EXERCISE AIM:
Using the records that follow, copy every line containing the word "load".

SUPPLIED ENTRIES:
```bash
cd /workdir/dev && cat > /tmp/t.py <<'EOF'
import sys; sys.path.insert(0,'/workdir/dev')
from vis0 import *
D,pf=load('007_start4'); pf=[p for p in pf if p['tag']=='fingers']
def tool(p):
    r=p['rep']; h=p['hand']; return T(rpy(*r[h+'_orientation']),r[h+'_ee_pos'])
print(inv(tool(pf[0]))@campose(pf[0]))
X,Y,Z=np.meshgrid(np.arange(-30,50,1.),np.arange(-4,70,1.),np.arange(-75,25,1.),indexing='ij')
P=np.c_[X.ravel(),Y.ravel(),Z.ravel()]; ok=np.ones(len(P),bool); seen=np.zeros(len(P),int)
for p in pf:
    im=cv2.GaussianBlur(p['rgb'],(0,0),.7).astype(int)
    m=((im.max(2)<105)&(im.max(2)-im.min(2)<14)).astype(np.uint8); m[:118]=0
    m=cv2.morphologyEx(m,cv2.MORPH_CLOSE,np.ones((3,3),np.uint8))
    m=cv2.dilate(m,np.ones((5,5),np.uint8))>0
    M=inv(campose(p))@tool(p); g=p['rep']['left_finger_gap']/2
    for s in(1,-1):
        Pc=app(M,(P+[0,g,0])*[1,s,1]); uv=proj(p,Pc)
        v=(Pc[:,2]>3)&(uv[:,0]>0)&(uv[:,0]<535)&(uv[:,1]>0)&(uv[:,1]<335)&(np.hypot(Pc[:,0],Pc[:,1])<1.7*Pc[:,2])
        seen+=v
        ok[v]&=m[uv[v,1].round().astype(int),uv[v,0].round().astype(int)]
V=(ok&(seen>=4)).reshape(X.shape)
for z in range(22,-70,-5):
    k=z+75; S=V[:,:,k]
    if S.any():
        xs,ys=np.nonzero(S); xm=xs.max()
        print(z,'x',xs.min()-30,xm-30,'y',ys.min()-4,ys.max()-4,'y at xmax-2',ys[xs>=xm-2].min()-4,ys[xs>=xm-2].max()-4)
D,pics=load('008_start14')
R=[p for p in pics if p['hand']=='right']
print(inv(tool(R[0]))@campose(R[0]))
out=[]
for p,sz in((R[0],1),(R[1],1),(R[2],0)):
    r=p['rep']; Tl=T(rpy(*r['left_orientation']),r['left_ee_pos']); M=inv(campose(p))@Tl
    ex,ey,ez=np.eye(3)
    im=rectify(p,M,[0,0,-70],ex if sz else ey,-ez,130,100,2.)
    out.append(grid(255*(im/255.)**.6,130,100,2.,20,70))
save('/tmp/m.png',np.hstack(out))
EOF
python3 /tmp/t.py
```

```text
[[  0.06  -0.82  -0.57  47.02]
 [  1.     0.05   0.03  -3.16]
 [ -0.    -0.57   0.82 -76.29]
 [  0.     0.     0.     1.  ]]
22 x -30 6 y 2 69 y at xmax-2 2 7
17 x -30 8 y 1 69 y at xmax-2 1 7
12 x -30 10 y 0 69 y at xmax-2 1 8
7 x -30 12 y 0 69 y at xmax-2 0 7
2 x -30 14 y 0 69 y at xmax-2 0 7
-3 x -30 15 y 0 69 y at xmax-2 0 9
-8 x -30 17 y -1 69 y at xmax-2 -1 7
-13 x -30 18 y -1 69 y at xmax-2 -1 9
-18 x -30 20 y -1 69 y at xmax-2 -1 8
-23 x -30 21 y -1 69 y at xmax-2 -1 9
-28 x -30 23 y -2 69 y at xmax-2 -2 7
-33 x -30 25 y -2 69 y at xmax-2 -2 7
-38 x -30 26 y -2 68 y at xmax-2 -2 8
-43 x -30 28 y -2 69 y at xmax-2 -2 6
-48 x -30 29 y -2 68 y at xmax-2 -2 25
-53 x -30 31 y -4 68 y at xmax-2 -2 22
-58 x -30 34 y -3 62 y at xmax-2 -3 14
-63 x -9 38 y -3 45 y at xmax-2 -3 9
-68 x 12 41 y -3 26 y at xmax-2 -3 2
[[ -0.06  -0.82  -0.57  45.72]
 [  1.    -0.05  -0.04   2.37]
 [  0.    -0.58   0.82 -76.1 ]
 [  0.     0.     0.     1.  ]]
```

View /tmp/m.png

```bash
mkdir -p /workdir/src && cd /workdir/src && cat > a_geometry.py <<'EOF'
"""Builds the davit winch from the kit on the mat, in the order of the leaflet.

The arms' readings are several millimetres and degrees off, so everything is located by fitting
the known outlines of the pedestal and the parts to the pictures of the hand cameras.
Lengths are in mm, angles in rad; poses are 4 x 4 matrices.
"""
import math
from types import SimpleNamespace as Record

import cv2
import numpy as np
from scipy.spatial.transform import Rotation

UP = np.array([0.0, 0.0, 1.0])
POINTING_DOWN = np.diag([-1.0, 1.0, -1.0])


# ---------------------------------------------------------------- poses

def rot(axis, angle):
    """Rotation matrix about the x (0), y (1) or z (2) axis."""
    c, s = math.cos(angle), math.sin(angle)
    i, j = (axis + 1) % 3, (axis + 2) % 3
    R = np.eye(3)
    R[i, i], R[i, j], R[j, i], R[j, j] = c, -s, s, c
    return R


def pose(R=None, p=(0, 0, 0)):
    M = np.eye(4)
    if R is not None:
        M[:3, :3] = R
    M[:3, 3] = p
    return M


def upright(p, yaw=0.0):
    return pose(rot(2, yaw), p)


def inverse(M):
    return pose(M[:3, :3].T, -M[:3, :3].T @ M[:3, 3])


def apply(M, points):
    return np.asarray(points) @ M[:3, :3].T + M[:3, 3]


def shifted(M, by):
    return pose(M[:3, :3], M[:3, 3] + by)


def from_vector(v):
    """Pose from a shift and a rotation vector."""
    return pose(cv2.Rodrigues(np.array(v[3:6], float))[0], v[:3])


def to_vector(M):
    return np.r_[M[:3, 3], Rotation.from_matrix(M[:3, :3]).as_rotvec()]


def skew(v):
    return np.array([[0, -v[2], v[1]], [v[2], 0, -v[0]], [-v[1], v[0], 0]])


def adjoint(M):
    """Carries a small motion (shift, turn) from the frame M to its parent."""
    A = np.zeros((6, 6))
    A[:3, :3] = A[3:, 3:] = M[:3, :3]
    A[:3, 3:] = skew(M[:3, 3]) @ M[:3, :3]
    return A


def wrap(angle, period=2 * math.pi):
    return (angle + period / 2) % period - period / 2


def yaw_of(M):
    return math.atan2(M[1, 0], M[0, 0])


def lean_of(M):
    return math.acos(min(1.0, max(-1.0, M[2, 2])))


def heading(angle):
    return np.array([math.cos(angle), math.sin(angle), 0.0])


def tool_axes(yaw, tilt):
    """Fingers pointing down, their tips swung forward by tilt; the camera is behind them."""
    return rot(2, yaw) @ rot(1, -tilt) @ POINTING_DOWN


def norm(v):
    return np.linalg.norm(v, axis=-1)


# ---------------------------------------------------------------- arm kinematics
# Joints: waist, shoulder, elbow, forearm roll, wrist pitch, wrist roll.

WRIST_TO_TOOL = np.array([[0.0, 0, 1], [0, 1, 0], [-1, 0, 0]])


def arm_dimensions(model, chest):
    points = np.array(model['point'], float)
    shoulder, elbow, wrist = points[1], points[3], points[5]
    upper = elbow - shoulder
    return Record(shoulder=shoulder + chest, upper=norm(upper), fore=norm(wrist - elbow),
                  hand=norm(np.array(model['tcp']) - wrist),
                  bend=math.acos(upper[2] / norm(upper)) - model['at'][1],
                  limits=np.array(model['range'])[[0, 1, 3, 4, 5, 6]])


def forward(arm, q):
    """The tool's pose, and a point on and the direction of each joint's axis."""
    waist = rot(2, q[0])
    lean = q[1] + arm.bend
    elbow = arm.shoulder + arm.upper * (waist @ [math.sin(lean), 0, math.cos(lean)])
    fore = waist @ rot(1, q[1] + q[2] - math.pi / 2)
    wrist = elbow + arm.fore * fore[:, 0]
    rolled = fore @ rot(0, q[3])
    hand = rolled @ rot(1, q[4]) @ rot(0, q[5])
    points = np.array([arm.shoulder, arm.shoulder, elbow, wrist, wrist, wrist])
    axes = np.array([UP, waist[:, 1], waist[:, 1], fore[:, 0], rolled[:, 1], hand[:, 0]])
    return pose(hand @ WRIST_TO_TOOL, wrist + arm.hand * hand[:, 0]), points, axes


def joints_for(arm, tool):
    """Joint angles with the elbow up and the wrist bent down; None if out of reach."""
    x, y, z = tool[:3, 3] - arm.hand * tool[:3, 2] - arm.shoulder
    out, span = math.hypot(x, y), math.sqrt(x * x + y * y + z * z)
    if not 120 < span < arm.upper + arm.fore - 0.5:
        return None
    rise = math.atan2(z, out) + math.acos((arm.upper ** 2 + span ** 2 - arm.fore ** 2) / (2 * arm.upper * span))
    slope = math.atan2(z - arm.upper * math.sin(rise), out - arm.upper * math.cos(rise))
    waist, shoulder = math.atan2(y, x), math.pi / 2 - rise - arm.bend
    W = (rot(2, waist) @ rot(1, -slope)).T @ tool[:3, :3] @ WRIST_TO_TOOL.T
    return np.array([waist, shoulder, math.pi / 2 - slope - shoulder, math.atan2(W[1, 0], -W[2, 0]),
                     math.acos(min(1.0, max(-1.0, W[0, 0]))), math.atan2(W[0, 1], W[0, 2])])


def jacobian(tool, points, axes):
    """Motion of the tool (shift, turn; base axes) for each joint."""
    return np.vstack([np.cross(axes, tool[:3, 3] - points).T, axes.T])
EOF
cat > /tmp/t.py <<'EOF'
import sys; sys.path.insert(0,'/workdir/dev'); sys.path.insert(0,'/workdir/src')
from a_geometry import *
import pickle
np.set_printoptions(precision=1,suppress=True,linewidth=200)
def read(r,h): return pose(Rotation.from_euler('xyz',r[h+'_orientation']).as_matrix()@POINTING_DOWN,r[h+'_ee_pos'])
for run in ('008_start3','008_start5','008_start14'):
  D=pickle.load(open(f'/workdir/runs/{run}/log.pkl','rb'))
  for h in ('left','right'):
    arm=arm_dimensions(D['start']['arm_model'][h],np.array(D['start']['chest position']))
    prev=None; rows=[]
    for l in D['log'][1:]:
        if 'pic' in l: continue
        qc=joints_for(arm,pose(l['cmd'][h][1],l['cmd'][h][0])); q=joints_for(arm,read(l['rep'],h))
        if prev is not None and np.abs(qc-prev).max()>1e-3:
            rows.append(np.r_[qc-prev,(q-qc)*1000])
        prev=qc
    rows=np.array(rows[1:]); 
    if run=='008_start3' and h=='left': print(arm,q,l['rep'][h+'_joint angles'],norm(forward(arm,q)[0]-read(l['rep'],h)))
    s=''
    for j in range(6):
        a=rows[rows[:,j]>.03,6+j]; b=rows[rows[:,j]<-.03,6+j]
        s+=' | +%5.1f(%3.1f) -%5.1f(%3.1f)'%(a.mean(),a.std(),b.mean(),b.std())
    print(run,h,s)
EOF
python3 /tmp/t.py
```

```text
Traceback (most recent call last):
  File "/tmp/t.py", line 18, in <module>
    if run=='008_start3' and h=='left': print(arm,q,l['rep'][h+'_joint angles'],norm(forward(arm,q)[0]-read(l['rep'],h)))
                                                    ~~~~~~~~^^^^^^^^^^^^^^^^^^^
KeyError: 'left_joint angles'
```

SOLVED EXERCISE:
D,pf=load('007_start4'); pf=[p for p in pf if p['tag']=='fingers']
D,pics=load('008_start14')
  D=pickle.load(open(f'/workdir/runs/{run}/log.pkl','rb'))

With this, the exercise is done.